As a hardwood flooring option, acacia doesn’t receive nearly the amount of attention it should. Durable, affordable, and distinctive, this wood can give any room an air of luxury and character. Better yet, despite its exotic looks, acacia is moderately priced and easy on the environment.
The Pros: Practicality and Unique Beauty
Acacia’s luxurious looks stand up well to foot traffic even with only basic care.
Acacia is unusual in that the pronounced grain of this wood often combines everything from rich, deep brown and auburn red to pale bronze and beige. These colors can all show up within the same plank, giving the wood a variegated appearance. That means no two acacia floors are exactly the same.
An acacia floor’s variety of earthy colors fits in well with rustic decor schemes, but can also help warm up grey, beige or other neutral interiors or add a touch of sophistication to a home office.
Acacia can be left natural or stained. It looks particularly attractive with a hand-scraped finish that gives it a traditional homey warmth and sense of fine craftsmanship.
Acacia floors are so long-wearing it’s not uncommon to find them sold with a 50-year guarantee. Harder than oak, maple, and mahogany, acacia can easily stand up to frequent foot traffic even in a household with active kids and pets. Despite its hardness, acacia still has plenty of resilience, so it’s comfortable underfoot.
Its natural resistance to water and mold growth means it’s unlikely to swell or warp in a humid climate. It’s also fire resistant, improving the safety of your home. That said, like any hardwood, it doesn’t hold up well in standing water, so if you install it in the kitchen or bath, you’ll need to mop up any major spills quickly.
In terms of regular care requirements, acacia is fairly undemanding. To keep it clean, all you’ll need to do is sweep now and then, and damp-mop once a week. No special cleaners are needed.
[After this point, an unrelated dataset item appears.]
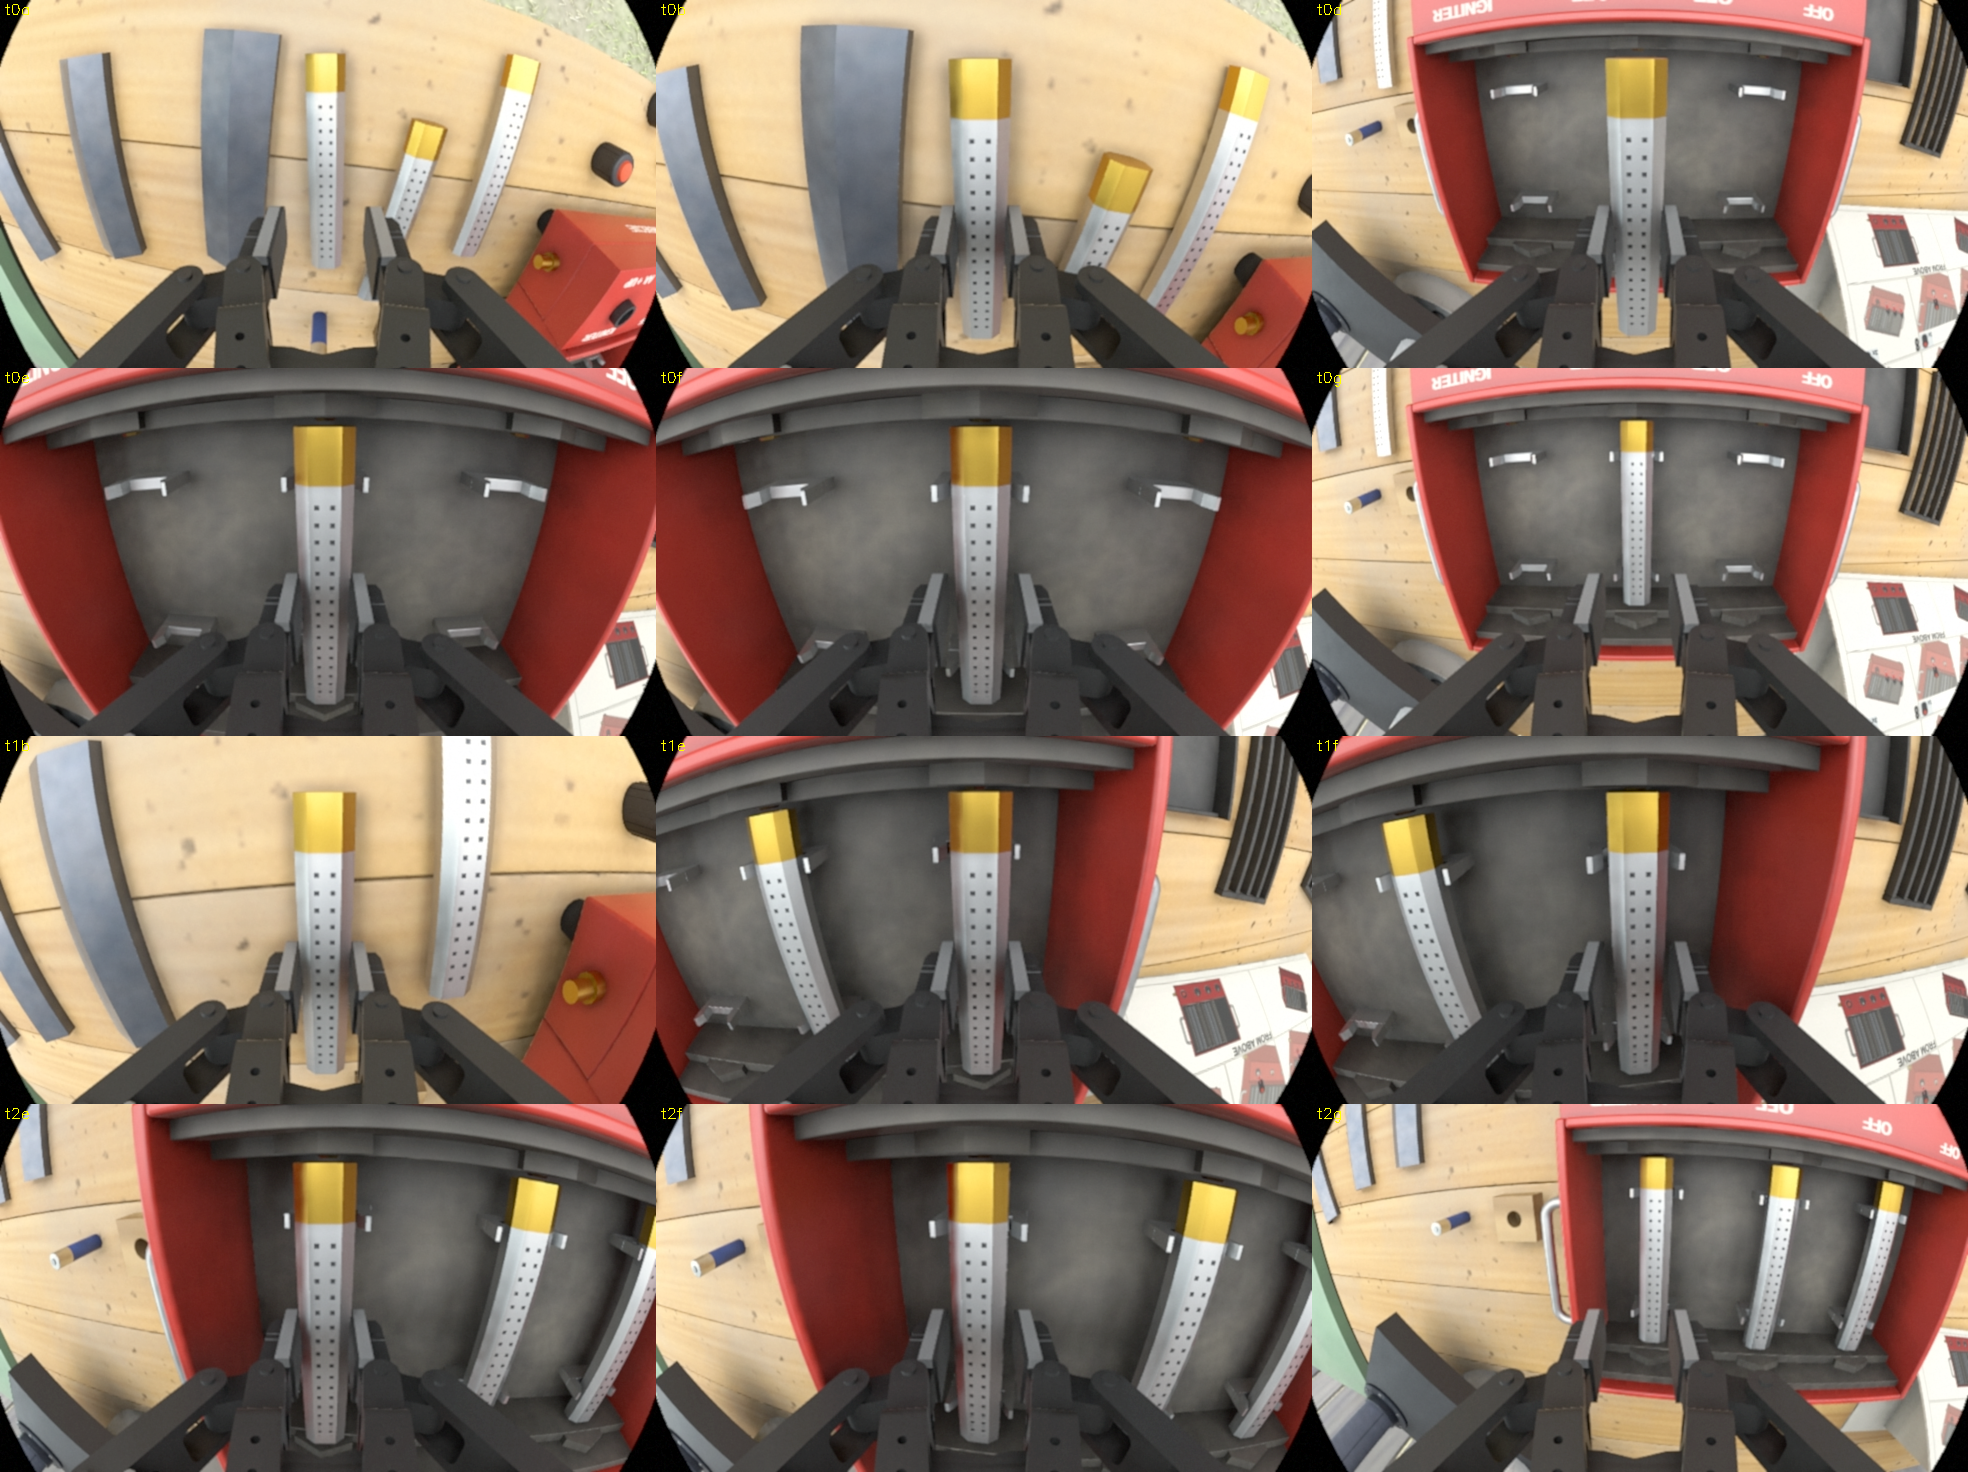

Unlike more delicate wood species, acacia is unlikely to sustain scratches from moderate amounts of dirt and debris.
In fact, its variegated coloring hides dirt so your floor will keep looking good even if you can’t find time to clean as often as you’d like. Depending on the amount of wear your floor sees and the amount of shine you prefer, it could be 10 years or longer before you’ll need to re-finish.
Acacia might look pricey, but it costs less than many exotic hardwoods such as teak, mahogany or rosewood. Factor in the durability and ease of maintenance an acacia floor offers, and you’ve got a flooring material that’s a decidedly cost-effective long-term investment.
Acacia flooring is available in solid, engineered, and laminate forms, giving you several options for meeting your budget. Choosing a machine-scraped over a hand-scraped finish will also bring the cost down. Although not the most common flooring choice, acacia is popular enough that you should have no trouble finding a range of types, colors, and finishes.
Installation isn’t usually difficult, so you won’t have to worry about surprise costs there.
Although considered an exotic hardwood, acacia grows quickly and requires little additional water, fertilizers or pesticides. This makes it a much more environmentally friendly choice for wood flooring than other popular exotic hardwoods. Better yet, because it stands up to wear so well, it can often be salvaged and reused when a house is remodeled or razed. To be sure the acacia flooring you buy is eco-friendly, look for a product certified by the Forest Stewardship Council (FSC) or a similar organization.
The Cons: Inconsistent Coloring and Design Limitations
Acacia’s coloring doesn’t appeal to everyone, and the lack of long planks only increases the unusual look of floors made with this wood.
In addition to its color variations, acacia often comes with knots and other irregularities. While some feel this adds to the floor’s character, others find it too showy and distracting. Acacia’s striking appearance draws the eye to the floor, which is something you’ll need to consider when designing the room.
Staining the floor can even out the coloring somewhat, particularly if you choose a darker stain. Ultimately, though, if you prefer a floor with subtle, consistent shades, you’ll achieve that better with a material such as maple, walnut, pine or bamboo.
Acacia trees are often more like tall shrubs than typical trees. Because of this, planks made from acacia are shorter than those made from more common hardwoods such as maple and oak.
Acacia flooring planks are usually around 2 feet long and rarely more than 4 feet long. These shorter lengths will give your floor a somewhat different appearance from a floor made with longer planks. The higher number of joints also adds to the irregular look of an acacia floor. On the plus side, shorter planks work well for herringbone, chevron, and basket floor patterns.
When you buy acacia flooring, make sure it’s been properly kiln dried. If this process isn’t done correctly, the planks are at risk of shrinking after installation. This is particularly likely in very dry, desert-climate homes.
Making Your Choice
If you’re looking for a tough, eco-friendly flooring material that will add a unique character to your room, acacia is an excellent choice. While it’s not impervious to damage, it can keep looking good for decades even in a busy household. Its eye-catching coloring doesn’t suit every style of home, though. If you want a floor that quietly blends in with its surroundings, you’ll be happier avoiding acacia.